For many of our contemporaries, no one sums up missionaries of an earlier era like Nathan Price. The patriarch in Barbara Kingsolver’s 1998 novel, The Poisonwood Bible, Price tries to baptize new Congolese Christians in a river filled with crocodiles. He proclaims Tata Jesus is bangala!, thinking he is saying, “Jesus is beloved.” In fact, the phrase means, “Jesus is poisonwood.” Despite being corrected many times, Price repeats the phrase until his death—Kingsolver’s none-too-subtle metaphor for the culturally insensitive folly of modern missions.
For some reason, no one has written a best-selling book about the real-life 19th-century missionary John Mackenzie. When white settlers in South Africa threatened to take over the natives’ land, Mackenzie helped his friend and political ally Khama III travel to Britain. There, Mackenzie and his colleagues held petition drives, translated for Khama and two other chiefs at political rallies, and even arranged a meeting with Queen Victoria.
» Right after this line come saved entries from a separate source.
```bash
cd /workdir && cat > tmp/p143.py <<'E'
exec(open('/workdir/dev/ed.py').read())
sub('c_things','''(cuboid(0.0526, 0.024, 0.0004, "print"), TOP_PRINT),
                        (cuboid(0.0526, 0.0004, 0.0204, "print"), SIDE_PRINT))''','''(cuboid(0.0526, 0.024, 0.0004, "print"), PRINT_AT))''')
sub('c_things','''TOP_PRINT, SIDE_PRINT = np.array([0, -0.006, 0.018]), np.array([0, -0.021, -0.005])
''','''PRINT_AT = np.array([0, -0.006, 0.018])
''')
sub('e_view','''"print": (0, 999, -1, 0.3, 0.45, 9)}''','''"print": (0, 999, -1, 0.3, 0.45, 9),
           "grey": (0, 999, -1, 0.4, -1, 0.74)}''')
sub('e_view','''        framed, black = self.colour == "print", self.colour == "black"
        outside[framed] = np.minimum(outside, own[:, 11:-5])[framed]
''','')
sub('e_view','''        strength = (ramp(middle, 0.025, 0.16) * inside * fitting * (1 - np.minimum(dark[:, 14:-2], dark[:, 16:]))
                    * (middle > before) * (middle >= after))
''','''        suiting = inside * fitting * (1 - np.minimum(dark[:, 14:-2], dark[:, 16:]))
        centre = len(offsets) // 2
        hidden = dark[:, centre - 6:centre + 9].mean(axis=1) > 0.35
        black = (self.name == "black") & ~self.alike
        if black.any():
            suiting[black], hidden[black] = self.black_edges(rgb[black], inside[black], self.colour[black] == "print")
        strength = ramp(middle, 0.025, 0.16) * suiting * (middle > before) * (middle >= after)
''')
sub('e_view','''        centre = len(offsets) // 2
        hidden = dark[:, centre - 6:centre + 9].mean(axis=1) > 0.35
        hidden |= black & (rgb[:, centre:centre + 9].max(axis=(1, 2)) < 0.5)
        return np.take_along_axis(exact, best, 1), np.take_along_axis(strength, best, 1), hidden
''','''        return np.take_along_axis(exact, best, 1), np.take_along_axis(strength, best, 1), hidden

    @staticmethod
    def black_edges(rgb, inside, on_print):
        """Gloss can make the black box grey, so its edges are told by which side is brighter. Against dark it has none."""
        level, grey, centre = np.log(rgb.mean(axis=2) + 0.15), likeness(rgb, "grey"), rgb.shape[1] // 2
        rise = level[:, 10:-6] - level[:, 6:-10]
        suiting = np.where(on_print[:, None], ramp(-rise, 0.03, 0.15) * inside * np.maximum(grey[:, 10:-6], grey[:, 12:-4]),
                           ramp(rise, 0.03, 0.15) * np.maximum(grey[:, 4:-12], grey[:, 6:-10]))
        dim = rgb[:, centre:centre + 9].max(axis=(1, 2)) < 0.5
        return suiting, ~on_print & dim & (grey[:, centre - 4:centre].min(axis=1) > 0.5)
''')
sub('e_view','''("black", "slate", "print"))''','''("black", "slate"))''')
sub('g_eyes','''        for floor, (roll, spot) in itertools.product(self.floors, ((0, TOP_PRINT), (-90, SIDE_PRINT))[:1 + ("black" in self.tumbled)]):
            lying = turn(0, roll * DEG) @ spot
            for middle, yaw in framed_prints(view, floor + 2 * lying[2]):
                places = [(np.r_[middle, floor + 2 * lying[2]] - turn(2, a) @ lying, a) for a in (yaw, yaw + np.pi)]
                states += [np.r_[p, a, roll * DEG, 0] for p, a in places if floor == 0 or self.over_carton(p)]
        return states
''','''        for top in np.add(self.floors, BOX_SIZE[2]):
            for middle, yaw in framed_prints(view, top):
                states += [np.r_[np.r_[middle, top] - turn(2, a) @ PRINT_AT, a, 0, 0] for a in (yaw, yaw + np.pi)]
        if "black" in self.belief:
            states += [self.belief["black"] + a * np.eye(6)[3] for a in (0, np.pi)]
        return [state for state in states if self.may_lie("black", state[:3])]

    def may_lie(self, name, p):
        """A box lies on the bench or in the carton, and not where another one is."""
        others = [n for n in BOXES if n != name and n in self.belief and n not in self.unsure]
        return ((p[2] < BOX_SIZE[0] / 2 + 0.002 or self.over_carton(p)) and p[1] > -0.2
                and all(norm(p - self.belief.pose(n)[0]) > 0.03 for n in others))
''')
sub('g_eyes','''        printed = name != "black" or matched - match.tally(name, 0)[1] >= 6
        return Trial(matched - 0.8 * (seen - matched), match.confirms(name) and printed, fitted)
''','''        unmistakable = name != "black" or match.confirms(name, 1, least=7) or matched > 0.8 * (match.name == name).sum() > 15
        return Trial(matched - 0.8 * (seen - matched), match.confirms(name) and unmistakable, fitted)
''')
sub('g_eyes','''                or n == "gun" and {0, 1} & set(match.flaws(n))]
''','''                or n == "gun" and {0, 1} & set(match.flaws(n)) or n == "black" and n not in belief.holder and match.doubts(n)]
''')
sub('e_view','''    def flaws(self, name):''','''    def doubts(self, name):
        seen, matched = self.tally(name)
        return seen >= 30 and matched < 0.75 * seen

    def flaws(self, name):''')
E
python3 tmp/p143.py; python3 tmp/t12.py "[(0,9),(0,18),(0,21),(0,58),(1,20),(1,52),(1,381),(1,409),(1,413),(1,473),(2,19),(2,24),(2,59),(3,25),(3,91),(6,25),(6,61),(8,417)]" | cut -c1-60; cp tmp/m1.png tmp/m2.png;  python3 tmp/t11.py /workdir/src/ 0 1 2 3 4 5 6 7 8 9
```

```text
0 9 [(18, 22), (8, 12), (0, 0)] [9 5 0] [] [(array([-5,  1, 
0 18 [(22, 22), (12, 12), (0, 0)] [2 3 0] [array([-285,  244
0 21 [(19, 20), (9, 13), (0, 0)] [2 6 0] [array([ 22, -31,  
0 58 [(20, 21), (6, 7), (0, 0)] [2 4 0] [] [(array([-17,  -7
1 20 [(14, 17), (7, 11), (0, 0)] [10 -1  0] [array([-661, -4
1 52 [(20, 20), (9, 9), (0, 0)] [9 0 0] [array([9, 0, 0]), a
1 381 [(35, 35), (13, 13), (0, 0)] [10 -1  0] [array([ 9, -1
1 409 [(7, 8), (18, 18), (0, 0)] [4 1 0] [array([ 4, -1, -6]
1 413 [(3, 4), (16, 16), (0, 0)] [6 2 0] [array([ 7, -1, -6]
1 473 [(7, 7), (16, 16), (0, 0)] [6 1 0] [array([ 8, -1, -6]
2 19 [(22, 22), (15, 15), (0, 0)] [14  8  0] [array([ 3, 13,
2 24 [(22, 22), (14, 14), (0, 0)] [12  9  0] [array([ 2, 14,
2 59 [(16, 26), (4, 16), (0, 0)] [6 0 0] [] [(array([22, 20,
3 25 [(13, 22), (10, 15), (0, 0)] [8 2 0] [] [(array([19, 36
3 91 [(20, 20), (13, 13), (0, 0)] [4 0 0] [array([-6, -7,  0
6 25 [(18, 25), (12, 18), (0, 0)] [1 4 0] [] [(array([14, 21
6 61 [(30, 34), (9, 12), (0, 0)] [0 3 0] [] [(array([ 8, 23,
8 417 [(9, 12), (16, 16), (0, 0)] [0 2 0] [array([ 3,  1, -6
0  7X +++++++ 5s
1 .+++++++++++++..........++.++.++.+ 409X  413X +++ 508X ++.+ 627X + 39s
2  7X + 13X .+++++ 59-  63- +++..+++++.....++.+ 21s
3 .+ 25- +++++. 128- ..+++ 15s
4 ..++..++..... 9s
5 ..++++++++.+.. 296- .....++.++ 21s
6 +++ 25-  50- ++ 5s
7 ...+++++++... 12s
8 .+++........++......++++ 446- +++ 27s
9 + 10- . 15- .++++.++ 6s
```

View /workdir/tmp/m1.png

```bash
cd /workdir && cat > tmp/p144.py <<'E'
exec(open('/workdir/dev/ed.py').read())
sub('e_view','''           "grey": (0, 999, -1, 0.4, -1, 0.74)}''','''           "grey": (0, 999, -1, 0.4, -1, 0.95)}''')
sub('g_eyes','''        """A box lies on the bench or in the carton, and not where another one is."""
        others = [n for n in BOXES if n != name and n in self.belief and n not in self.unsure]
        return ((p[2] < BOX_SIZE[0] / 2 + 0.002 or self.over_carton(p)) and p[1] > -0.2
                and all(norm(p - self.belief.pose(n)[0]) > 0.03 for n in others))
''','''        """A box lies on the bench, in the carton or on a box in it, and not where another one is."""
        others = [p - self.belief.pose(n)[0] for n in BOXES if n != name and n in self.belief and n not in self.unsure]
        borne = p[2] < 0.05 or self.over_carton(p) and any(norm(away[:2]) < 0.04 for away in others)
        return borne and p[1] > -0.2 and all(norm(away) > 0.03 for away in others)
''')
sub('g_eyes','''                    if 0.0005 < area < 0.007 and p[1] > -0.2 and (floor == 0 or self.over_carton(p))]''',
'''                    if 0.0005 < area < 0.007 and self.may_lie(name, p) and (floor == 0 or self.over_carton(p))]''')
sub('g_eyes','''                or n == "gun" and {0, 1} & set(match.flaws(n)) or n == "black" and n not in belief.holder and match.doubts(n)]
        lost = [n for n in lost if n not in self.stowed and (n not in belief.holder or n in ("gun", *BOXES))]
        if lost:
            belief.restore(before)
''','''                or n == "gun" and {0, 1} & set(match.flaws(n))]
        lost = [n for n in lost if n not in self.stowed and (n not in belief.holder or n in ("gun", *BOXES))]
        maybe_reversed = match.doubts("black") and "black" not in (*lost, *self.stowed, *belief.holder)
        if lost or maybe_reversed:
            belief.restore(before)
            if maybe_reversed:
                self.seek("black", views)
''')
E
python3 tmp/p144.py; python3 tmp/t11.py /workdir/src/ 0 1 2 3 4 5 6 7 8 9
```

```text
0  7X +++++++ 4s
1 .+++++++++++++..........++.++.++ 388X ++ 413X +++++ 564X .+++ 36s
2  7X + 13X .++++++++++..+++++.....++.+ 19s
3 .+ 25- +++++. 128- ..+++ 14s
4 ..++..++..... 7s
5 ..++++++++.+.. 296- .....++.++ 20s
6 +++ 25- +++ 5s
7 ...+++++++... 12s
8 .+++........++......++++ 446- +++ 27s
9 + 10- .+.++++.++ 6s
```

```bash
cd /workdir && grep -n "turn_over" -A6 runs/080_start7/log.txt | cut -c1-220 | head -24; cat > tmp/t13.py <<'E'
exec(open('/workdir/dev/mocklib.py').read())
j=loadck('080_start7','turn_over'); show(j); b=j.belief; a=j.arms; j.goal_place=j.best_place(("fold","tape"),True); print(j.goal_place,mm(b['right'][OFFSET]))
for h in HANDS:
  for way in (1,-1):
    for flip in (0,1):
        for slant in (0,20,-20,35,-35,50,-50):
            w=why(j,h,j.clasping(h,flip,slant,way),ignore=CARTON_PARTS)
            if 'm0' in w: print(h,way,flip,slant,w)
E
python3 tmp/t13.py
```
Ultimately their efforts convinced Britain to enact a land protection agreement. Without it, the nation of Botswana would likely not exist today.
The annals of Western Protestant missions include Nathan Prices, of course. But thanks to a quiet, persistent sociologist named Robert Woodberry, we now know for certain that they include many more John Mackenzies. In fact, the work of missionaries like Mackenzie turns out to be the single largest factor in ensuring the health of nations.
‘This Is Why God Made Me’
Fourteen years ago, Woodberry was a graduate student in sociology at the University of North Carolina–Chapel Hill (UNC). The son of J. Dudley Woodberry, a professor of Islamic studies and now a dean emeritus at Fuller Theological Seminary, started studying in UNC’s respected PhD program with one of its most influential figures, Christian Smith (now at the University of Notre Dame). But as Woodberry cast about for a fruitful line of research of his own, he grew discontented.
“Most of the research I studied was about American religion,” he says of early graduate school. “It wasn’t [my] passion, and it didn’t feel like a calling, something I could pour my life into.”
One afternoon he attended a required lecture that brought his vocational drift to a sudden end. The lecture was by Kenneth A. Bollen, a UNC–Chapel Hill professor and one of the leading experts on measuring and tracking the spread of global democracy. Bollen remarked that he kept finding a significant statistical link between democracy and Protestantism. Someone needed to study the reason for the link, he said.
Woodberry sat forward in his seat and thought, That’s me. I’m the one.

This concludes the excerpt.